The Toronto Stock Exchange (TSX) has conditionally approved the listing of the Series 2 Shares effective upon conversion. Listing of the Series 2 Shares is subject to the Capital Power fulfilling all the listing requirements of the TSX and upon approval, the Series 2 Shares will be listed on the TSX under the trading symbol CPX.PR.B.
For more information on the terms of, and risks associated with an investment in, the Series 1 Shares and the Series 2 Shares, please see Capital Power’s prospectus supplement dated December 1, 2010 which is available on sedar.com or on Capital Power’s website at capitalpower.com.
About Capital Power
Capital Power (TSX: CPX) is a growth-oriented North American power producer headquartered in Edmonton, Alberta.
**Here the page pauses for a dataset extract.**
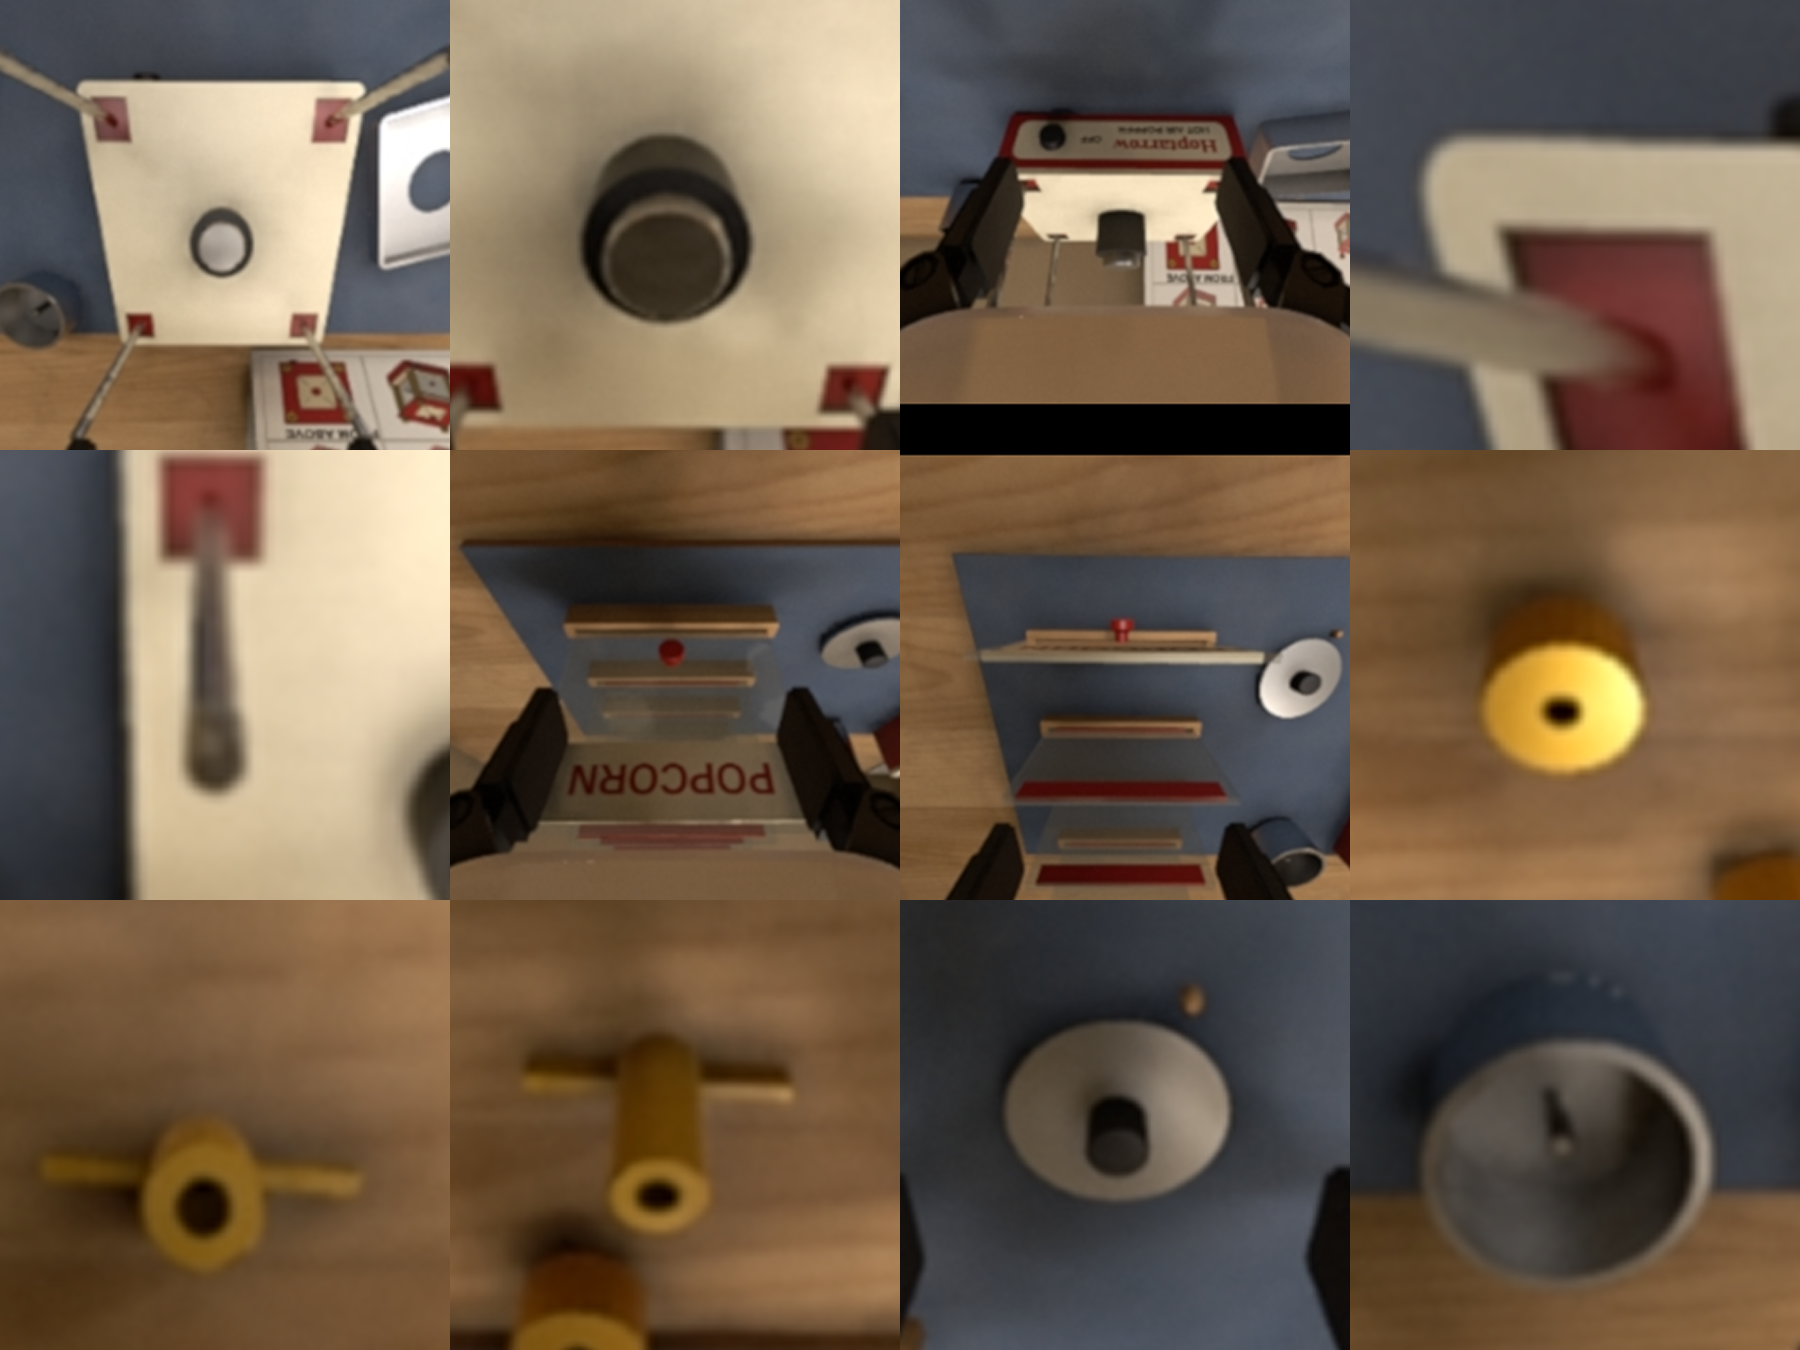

The company develops, acquires, operates and optimizes power generation from a variety of energy sources. Capital Power owns more than 3,200 megawatts of power generation capacity at 17 facilities across North America and owns 371 megawatts of capacity through a power purchase agreement. An additional 545 megawatts of owned generation capacity is under construction or in advanced development in Alberta and North Carolina.